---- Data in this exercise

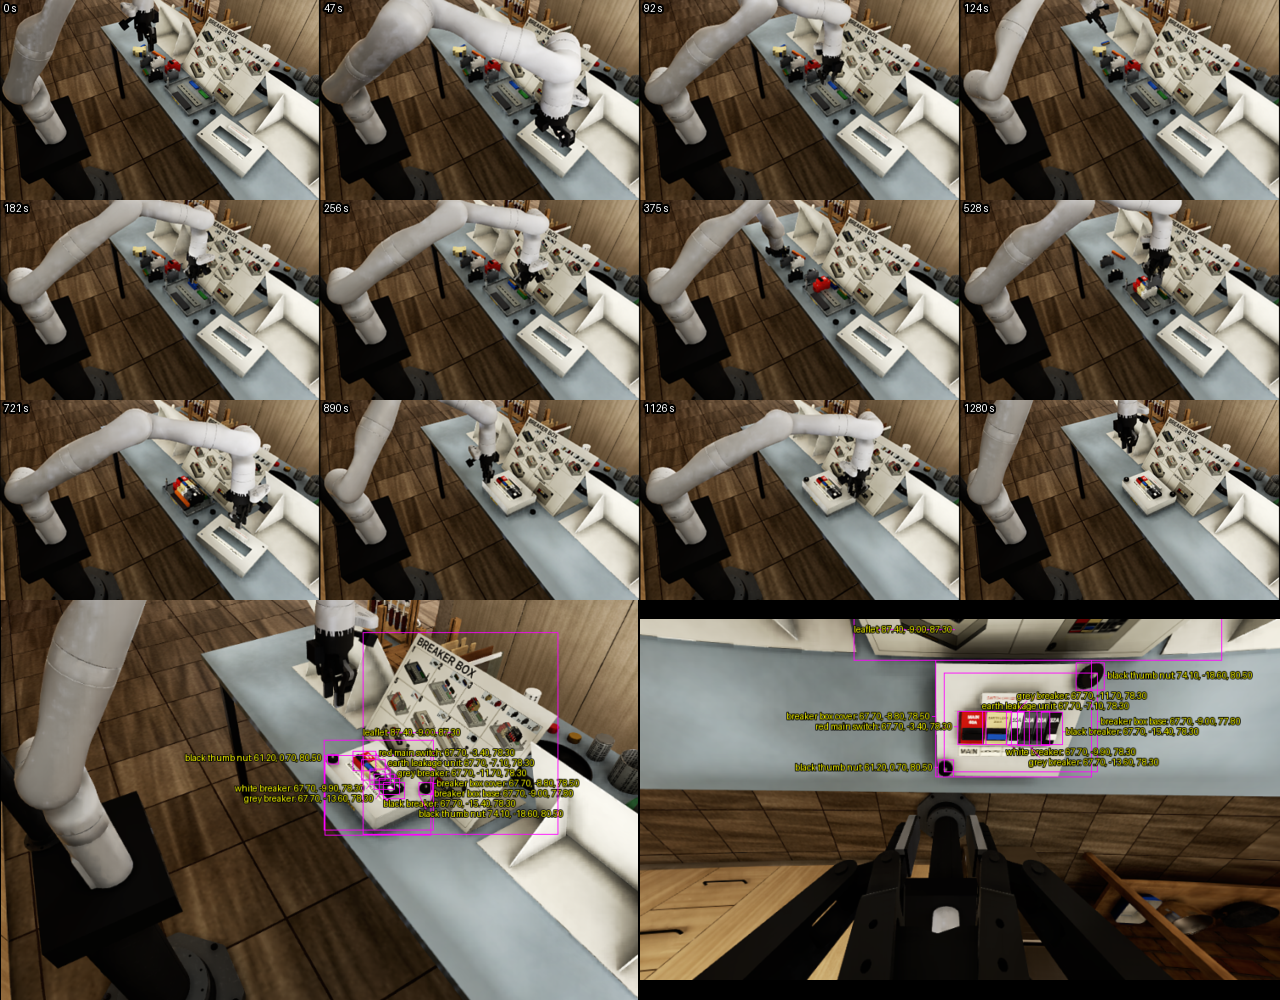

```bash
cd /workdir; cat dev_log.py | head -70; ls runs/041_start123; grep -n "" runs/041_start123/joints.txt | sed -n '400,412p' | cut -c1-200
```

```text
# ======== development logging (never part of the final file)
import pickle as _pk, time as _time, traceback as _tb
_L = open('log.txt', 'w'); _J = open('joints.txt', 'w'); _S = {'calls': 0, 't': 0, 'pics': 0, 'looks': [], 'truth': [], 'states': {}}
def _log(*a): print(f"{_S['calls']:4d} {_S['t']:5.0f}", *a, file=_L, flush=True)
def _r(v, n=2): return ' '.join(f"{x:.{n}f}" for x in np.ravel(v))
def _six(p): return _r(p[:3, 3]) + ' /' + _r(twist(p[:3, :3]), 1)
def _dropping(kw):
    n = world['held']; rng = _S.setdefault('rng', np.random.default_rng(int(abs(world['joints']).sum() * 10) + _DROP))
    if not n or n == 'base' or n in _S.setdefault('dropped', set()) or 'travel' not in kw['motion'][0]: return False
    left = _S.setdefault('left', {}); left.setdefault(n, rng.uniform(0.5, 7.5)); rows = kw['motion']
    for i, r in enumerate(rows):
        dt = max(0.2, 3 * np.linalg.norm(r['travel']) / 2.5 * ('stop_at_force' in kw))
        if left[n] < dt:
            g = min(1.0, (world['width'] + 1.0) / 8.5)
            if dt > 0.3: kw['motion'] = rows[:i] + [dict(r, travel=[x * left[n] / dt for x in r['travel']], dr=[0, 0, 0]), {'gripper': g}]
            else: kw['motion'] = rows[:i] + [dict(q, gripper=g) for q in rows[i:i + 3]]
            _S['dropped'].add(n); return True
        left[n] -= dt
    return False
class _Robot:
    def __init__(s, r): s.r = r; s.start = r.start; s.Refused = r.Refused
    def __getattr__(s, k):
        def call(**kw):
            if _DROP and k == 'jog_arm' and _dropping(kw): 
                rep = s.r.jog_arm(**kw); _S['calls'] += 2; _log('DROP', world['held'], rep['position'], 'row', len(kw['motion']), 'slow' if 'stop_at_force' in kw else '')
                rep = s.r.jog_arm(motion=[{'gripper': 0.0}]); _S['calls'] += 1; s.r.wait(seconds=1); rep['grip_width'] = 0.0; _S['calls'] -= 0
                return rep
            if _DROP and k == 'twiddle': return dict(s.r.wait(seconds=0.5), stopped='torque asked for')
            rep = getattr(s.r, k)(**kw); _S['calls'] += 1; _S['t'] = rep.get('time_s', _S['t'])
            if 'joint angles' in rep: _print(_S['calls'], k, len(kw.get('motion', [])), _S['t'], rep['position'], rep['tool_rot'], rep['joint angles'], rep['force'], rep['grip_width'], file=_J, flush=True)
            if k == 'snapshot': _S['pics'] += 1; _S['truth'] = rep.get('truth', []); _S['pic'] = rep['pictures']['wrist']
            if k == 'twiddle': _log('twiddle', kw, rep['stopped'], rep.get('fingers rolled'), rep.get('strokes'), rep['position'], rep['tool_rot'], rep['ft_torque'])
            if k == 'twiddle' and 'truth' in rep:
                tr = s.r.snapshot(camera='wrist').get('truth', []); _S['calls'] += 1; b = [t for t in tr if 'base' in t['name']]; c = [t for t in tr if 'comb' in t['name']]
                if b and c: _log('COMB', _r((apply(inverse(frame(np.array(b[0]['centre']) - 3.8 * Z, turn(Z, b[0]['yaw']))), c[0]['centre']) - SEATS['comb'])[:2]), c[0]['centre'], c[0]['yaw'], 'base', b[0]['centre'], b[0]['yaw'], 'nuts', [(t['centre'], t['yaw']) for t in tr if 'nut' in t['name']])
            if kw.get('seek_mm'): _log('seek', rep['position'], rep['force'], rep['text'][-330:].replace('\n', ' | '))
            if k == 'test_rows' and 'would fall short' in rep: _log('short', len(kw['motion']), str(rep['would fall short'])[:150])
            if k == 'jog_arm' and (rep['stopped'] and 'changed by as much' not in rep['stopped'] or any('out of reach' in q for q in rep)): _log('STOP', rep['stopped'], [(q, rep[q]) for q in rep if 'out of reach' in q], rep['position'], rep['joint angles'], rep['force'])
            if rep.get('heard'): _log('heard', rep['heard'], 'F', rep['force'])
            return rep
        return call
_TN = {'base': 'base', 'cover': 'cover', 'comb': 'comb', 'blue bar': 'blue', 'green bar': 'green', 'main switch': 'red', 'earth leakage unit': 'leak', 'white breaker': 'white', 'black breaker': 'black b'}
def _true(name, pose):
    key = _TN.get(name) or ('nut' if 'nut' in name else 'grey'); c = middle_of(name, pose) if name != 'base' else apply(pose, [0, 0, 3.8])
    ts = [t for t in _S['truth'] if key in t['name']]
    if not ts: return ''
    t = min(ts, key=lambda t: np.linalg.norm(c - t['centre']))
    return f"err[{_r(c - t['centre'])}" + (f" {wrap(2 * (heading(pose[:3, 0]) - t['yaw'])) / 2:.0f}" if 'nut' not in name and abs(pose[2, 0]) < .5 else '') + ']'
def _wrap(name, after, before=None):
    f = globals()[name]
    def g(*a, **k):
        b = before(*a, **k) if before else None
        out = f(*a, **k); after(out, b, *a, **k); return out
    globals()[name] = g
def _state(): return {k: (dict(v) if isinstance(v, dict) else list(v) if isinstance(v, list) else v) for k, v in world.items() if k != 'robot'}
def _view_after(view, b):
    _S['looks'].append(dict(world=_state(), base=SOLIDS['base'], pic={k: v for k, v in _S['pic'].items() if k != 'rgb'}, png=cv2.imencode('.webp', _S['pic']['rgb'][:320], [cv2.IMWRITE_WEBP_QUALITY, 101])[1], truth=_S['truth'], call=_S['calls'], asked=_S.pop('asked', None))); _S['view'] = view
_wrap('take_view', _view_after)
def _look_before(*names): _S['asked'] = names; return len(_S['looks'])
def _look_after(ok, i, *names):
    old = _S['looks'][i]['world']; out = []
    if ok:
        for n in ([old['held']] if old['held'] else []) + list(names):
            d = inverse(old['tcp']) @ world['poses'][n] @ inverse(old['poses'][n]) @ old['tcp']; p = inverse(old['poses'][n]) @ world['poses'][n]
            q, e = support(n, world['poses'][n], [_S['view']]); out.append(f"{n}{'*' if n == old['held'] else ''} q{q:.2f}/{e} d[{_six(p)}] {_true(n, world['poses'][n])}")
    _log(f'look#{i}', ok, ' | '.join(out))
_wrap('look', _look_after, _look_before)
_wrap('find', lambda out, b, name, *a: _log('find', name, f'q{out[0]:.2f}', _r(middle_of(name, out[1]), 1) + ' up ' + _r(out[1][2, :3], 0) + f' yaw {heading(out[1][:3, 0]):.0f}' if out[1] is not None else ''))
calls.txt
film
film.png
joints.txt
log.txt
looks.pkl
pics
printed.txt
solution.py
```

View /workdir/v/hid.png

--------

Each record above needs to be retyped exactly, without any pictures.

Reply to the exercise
```bash
cd /workdir; cat dev_log.py | head -70; ls runs/041_start123; grep -n "" runs/041_start123/joints.txt | sed -n '400,412p' | cut -c1-200
```

```text
# ======== development logging (never part of the final file)
import pickle as _pk, time as _time, traceback as _tb
_L = open('log.txt', 'w'); _J = open('joints.txt', 'w'); _S = {'calls': 0, 't': 0, 'pics': 0, 'looks': [], 'truth': [], 'states': {}}
def _log(*a): print(f"{_S['calls']:4d} {_S['t']:5.0f}", *a, file=_L, flush=True)
def _r(v, n=2): return ' '.join(f"{x:.{n}f}" for x in np.ravel(v))
def _six(p): return _r(p[:3, 3]) + ' /' + _r(twist(p[:3, :3]), 1)
def _dropping(kw):
    n = world['held']; rng = _S.setdefault('rng', np.random.default_rng(int(abs(world['joints']).sum() * 10) + _DROP))
    if not n or n == 'base' or n in _S.setdefault('dropped', set()) or 'travel' not in kw['motion'][0]: return False
    left = _S.setdefault('left', {}); left.setdefault(n, rng.uniform(0.5, 7.5)); rows = kw['motion']
    for i, r in enumerate(rows):
        dt = max(0.2, 3 * np.linalg.norm(r['travel']) / 2.5 * ('stop_at_force' in kw))
        if left[n] < dt:
            g = min(1.0, (world['width'] + 1.0) / 8.5)
            if dt > 0.3: kw['motion'] = rows[:i] + [dict(r, travel=[x * left[n] / dt for x in r['travel']], dr=[0, 0, 0]), {'gripper': g}]
            else: kw['motion'] = rows[:i] + [dict(q, gripper=g) for q in rows[i:i + 3]]
            _S['dropped'].add(n); return True
        left[n] -= dt
    return False
class _Robot:
    def __init__(s, r): s.r = r; s.start = r.start; s.Refused = r.Refused
    def __getattr__(s, k):
        def call(**kw):
            if _DROP and k == 'jog_arm' and _dropping(kw): 
                rep = s.r.jog_arm(**kw); _S['calls'] += 2; _log('DROP', world['held'], rep['position'], 'row', len(kw['motion']), 'slow' if 'stop_at_force' in kw else '')
                rep = s.r.jog_arm(motion=[{'gripper': 0.0}]); _S['calls'] += 1; s.r.wait(seconds=1); rep['grip_width'] = 0.0; _S['calls'] -= 0
                return rep
            if _DROP and k == 'twiddle': return dict(s.r.wait(seconds=0.5), stopped='torque asked for')
            rep = getattr(s.r, k)(**kw); _S['calls'] += 1; _S['t'] = rep.get('time_s', _S['t'])
            if 'joint angles' in rep: _print(_S['calls'], k, len(kw.get('motion', [])), _S['t'], rep['position'], rep['tool_rot'], rep['joint angles'], rep['force'], rep['grip_width'], file=_J, flush=True)
            if k == 'snapshot': _S['pics'] += 1; _S['truth'] = rep.get('truth', []); _S['pic'] = rep['pictures']['wrist']
            if k == 'twiddle': _log('twiddle', kw, rep['stopped'], rep.get('fingers rolled'), rep.get('strokes'), rep['position'], rep['tool_rot'], rep['ft_torque'])
            if k == 'twiddle' and 'truth' in rep:
                tr = s.r.snapshot(camera='wrist').get('truth', []); _S['calls'] += 1; b = [t for t in tr if 'base' in t['name']]; c = [t for t in tr if 'comb' in t['name']]
                if b and c: _log('COMB', _r((apply(inverse(frame(np.array(b[0]['centre']) - 3.8 * Z, turn(Z, b[0]['yaw']))), c[0]['centre']) - SEATS['comb'])[:2]), c[0]['centre'], c[0]['yaw'], 'base', b[0]['centre'], b[0]['yaw'], 'nuts', [(t['centre'], t['yaw']) for t in tr if 'nut' in t['name']])
            if kw.get('seek_mm'): _log('seek', rep['position'], rep['force'], rep['text'][-330:].replace('\n', ' | '))
            if k == 'test_rows' and 'would fall short' in rep: _log('short', len(kw['motion']), str(rep['would fall short'])[:150])
            if k == 'jog_arm' and (rep['stopped'] and 'changed by as much' not in rep['stopped'] or any('out of reach' in q for q in rep)): _log('STOP', rep['stopped'], [(q, rep[q]) for q in rep if 'out of reach' in q], rep['position'], rep['joint angles'], rep['force'])
            if rep.get('heard'): _log('heard', rep['heard'], 'F', rep['force'])
            return rep
        return call
_TN = {'base': 'base', 'cover': 'cover', 'comb': 'comb', 'blue bar': 'blue', 'green bar': 'green', 'main switch': 'red', 'earth leakage unit': 'leak', 'white breaker': 'white', 'black breaker': 'black b'}
def _true(name, pose):
    key = _TN.get(name) or ('nut' if 'nut' in name else 'grey'); c = middle_of(name, pose) if name != 'base' else apply(pose, [0, 0, 3.8])
    ts = [t for t in _S['truth'] if key in t['name']]
    if not ts: return ''
    t = min(ts, key=lambda t: np.linalg.norm(c - t['centre']))
    return f"err[{_r(c - t['centre'])}" + (f" {wrap(2 * (heading(pose[:3, 0]) - t['yaw'])) / 2:.0f}" if 'nut' not in name and abs(pose[2, 0]) < .5 else '') + ']'
def _wrap(name, after, before=None):
    f = globals()[name]
    def g(*a, **k):
        b = before(*a, **k) if before else None
        out = f(*a, **k); after(out, b, *a, **k); return out
    globals()[name] = g
def _state(): return {k: (dict(v) if isinstance(v, dict) else list(v) if isinstance(v, list) else v) for k, v in world.items() if k != 'robot'}
def _view_after(view, b):
    _S['looks'].append(dict(world=_state(), base=SOLIDS['base'], pic={k: v for k, v in _S['pic'].items() if k != 'rgb'}, png=cv2.imencode('.webp', _S['pic']['rgb'][:320], [cv2.IMWRITE_WEBP_QUALITY, 101])[1], truth=_S['truth'], call=_S['calls'], asked=_S.pop('asked', None))); _S['view'] = view
_wrap('take_view', _view_after)
def _look_before(*names): _S['asked'] = names; return len(_S['looks'])
def _look_after(ok, i, *names):
    old = _S['looks'][i]['world']; out = []
    if ok:
        for n in ([old['held']] if old['held'] else []) + list(names):
            d = inverse(old['tcp']) @ world['poses'][n] @ inverse(old['poses'][n]) @ old['tcp']; p = inverse(old['poses'][n]) @ world['poses'][n]
            q, e = support(n, world['poses'][n], [_S['view']]); out.append(f"{n}{'*' if n == old['held'] else ''} q{q:.2f}/{e} d[{_six(p)}] {_true(n, world['poses'][n])}")
    _log(f'look#{i}', ok, ' | '.join(out))
_wrap('look', _look_after, _look_before)
_wrap('find', lambda out, b, name, *a: _log('find', name, f'q{out[0]:.2f}', _r(middle_of(name, out[1]), 1) + ' up ' + _r(out[1][2, :3], 0) + f' yaw {heading(out[1][:3, 0]):.0f}' if out[1] is not None else ''))
calls.txt
film
film.png
joints.txt
log.txt
looks.pkl
pics
printed.txt
solution.py
```

View /workdir/v/hid.png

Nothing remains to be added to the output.